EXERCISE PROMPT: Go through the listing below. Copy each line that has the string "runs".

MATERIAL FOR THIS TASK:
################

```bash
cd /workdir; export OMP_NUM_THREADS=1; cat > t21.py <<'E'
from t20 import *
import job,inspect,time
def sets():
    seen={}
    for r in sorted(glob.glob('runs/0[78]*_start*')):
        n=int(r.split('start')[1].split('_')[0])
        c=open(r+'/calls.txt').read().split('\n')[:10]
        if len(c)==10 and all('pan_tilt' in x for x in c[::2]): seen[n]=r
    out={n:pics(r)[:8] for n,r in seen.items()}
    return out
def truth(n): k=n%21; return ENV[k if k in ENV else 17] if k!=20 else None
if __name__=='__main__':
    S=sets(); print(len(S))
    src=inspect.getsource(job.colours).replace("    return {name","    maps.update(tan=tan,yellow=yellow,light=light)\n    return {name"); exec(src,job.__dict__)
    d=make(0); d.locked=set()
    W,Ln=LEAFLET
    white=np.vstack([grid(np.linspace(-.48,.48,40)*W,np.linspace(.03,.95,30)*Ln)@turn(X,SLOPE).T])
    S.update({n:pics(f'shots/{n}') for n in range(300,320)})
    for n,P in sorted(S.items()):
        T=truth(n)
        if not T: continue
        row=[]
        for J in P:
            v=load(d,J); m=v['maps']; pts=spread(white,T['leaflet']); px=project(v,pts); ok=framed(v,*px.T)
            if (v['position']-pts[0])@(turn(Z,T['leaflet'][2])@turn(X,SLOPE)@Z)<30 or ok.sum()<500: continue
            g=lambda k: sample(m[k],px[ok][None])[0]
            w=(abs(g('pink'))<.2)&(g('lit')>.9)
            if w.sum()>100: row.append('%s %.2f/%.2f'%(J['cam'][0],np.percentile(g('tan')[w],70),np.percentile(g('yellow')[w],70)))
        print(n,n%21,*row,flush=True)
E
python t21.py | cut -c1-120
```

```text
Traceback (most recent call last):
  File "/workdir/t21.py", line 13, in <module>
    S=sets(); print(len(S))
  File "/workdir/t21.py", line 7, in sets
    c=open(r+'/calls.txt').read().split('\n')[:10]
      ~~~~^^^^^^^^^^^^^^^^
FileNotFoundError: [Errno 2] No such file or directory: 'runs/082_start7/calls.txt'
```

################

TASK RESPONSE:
    for r in sorted(glob.glob('runs/0[78]*_start*')):
FileNotFoundError: [Errno 2] No such file or directory: 'runs/082_start7/calls.txt'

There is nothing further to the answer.